Akan tetapi, ada tantangan yang bisa menjegal laju pertumbuhan konsumsi rumah tangga. Mulai 1 April 2022, pemerintah akan menaikkan tarif Pajak Pertambahan Nilai (PPN) dari 10% menjadi 11%, seperti amanat Undang-undang Harmonisasi Perpajakan pasal 7 ayat (1) huruf a. Di huruf b, tarif PPN ditetapkan naik lagi menjadi 12% paling lambat 1 Januari 2025.
PPN adalah pajak yang dibayarkan saat terjadi transaksi. Harga barang dan jasa ditambahkan PPN, yang dibayarkan oleh konsumen. Jadi kalau tarif PPN naik, maka otomatis harga barang dan jasa akan ikut naik.
Belajar dari pengalaman di Jepang, kenaikan tarif PPN akan langsung menurunkan konsumsi.

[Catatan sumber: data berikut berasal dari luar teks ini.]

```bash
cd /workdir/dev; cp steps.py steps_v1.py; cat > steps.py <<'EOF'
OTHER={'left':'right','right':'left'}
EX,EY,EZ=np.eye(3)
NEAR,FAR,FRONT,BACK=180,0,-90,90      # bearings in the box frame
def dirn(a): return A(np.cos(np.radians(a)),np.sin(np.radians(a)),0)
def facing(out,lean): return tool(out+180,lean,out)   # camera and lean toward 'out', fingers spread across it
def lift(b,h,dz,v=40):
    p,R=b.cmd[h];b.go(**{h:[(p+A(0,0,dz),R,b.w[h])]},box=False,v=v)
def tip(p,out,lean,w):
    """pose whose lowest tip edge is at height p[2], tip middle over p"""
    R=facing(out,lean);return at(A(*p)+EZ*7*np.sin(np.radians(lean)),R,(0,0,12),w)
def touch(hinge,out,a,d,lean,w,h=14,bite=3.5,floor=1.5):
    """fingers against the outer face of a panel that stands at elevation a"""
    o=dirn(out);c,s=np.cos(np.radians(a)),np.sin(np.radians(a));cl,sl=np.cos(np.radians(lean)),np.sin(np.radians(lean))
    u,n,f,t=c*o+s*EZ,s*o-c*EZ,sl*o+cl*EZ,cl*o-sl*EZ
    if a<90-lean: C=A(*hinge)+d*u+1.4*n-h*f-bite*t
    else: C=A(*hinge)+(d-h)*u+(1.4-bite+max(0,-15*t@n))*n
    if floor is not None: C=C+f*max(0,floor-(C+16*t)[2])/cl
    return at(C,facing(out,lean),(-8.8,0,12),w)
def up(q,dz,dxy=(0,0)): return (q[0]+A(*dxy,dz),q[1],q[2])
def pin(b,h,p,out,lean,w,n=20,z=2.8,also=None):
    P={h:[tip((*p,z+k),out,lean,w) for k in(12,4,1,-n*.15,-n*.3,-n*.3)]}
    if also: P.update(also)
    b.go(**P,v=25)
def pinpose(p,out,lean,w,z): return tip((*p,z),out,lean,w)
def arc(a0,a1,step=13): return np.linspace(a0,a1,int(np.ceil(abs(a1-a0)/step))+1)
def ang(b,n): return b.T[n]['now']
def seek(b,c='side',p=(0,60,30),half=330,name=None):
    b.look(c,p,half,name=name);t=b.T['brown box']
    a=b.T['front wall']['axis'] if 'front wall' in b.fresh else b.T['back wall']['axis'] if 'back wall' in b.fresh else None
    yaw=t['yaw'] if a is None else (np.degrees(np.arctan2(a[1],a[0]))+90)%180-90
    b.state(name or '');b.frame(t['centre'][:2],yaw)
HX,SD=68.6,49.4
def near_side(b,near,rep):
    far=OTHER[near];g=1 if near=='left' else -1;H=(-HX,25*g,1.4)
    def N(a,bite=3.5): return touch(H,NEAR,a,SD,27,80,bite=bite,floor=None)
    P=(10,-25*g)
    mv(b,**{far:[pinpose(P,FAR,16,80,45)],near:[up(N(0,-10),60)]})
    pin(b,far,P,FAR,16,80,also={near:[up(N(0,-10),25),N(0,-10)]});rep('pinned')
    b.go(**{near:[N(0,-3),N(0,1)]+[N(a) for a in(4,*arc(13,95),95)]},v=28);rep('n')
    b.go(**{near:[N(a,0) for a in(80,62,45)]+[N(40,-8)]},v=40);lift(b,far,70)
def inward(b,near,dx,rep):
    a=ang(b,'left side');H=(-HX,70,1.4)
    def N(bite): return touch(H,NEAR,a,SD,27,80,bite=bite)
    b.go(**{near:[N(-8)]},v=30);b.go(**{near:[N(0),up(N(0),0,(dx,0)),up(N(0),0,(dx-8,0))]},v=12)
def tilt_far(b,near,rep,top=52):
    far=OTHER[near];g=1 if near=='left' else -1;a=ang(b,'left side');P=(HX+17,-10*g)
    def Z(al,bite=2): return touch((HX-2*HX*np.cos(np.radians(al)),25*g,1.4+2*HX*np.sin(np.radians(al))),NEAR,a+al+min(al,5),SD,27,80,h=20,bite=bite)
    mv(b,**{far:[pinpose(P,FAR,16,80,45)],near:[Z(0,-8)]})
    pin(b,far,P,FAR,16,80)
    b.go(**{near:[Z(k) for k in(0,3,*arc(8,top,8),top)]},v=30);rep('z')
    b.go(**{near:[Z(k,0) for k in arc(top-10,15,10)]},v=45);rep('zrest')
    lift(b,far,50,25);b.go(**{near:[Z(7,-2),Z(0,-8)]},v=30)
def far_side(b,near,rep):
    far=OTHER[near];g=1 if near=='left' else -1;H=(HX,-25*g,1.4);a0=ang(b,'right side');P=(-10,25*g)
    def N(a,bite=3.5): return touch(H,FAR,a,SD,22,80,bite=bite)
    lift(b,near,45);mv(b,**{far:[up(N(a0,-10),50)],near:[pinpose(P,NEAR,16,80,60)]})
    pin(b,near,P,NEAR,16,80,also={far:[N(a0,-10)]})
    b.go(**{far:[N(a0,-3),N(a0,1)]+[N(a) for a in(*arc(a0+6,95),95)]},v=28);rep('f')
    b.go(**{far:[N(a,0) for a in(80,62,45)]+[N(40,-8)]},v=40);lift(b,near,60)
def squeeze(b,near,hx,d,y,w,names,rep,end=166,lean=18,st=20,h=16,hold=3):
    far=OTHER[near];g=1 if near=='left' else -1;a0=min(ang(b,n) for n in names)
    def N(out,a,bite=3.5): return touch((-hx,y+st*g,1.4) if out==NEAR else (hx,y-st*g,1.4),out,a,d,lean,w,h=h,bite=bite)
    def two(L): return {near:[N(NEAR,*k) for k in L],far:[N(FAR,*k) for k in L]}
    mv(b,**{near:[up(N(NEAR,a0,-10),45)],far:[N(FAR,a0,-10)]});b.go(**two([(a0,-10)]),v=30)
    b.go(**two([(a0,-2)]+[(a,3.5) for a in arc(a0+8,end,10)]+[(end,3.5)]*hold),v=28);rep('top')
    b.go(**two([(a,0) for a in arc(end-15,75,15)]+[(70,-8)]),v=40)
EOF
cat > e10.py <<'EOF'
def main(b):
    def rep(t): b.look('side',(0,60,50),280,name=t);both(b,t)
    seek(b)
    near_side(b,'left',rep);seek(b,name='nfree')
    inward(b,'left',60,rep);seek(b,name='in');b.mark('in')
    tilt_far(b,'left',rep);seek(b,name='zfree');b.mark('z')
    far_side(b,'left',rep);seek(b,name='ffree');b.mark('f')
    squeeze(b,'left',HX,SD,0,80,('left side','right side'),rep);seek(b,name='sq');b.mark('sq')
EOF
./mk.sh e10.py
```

Pada 1997, pemerintah Negeri Matahari Terbit menaikkan tarif PPN dari 3% jadi 5%. Hasilnya, konsumsi rumah tangga terkontraksi 0,76% pada 1998.
Pada 2014, tarif PPN kembali dinaikkan dari 5% menjadi 8% dan pada Oktober 2015 naik lagi jadi 10%. Pada 2016, konsumsi rumah tangga tumbuh -0,93%.
Mengutip laporan Japan Research Institute (JRI), kenaikan tarif PPN akan menaikkan harga barang dan jasa sebesar 0,9%. Ini akan membuat pengeluaran konsumen berkurang 0,6% dan berdampak 0,4% terhadap PDB.
Halaman Selanjutnya --> Perang Kerek Harga Barang
Rencana kenaikan tarif PPN juga datang pada saat yang tidak tepat, yaitu perang Rusia vs Ukraina. Perang ini menyebabkan harga komoditas global melonjak.
Di sisi migas harga minyak dunia naik luar biasa. Dalam sebulan terakhir, harga minyak jenis brent naik 15,35% secara point-to-point. Selama setahun terakhir, harga meroket 56,4%.
Ini karena Rusia adalah produsen minyak terbesar ketiga dunia, hanya kalah dari Amerika Serikat (AS) dan Arab Saudi. Serangan Rusia ke Ukraina membuat Negeri Beruang Merah terkena sanksi, salah satunya larangan ekspor minyak.
Sepanjang perang Rusia-Ukraina masih berkecamuk, maka persoalan pasokan akan terus menghantui. Tidak heran harga naik tinggi sekali.
Di sisi pertambangan, harga batu bara pun melambung jauh terbang tinggi. Dalam sebulan terakhir, harga batu bara di pasar ICE Newcastle (Australia) melejit 71,32%. Selama setahun terakhir, harga meroket 341,66%.
Tingginya harga minyak (dan gas alam) membuat dunia kembali berpaling ke batu bara sebagai sumber energi primer, terutama untuk pembangkit listrik. Perburuan terhadap batu bara membuat harga melesat.
Di sisi pangan, harga juga naik pesat. Harga kedelai, misalnya, naik 7,96% dalam sebulan terakhir dan 20,91% selama setahun ke belakang. Kemudian harga gandum melonjak 32,15% selama sebulan dan 64,24% dalam setahun. Harga minyak sawit mentah (Crude Palm Oil/CPO) naik 24,91% selama sebulan dan 71,45% dalam setahun.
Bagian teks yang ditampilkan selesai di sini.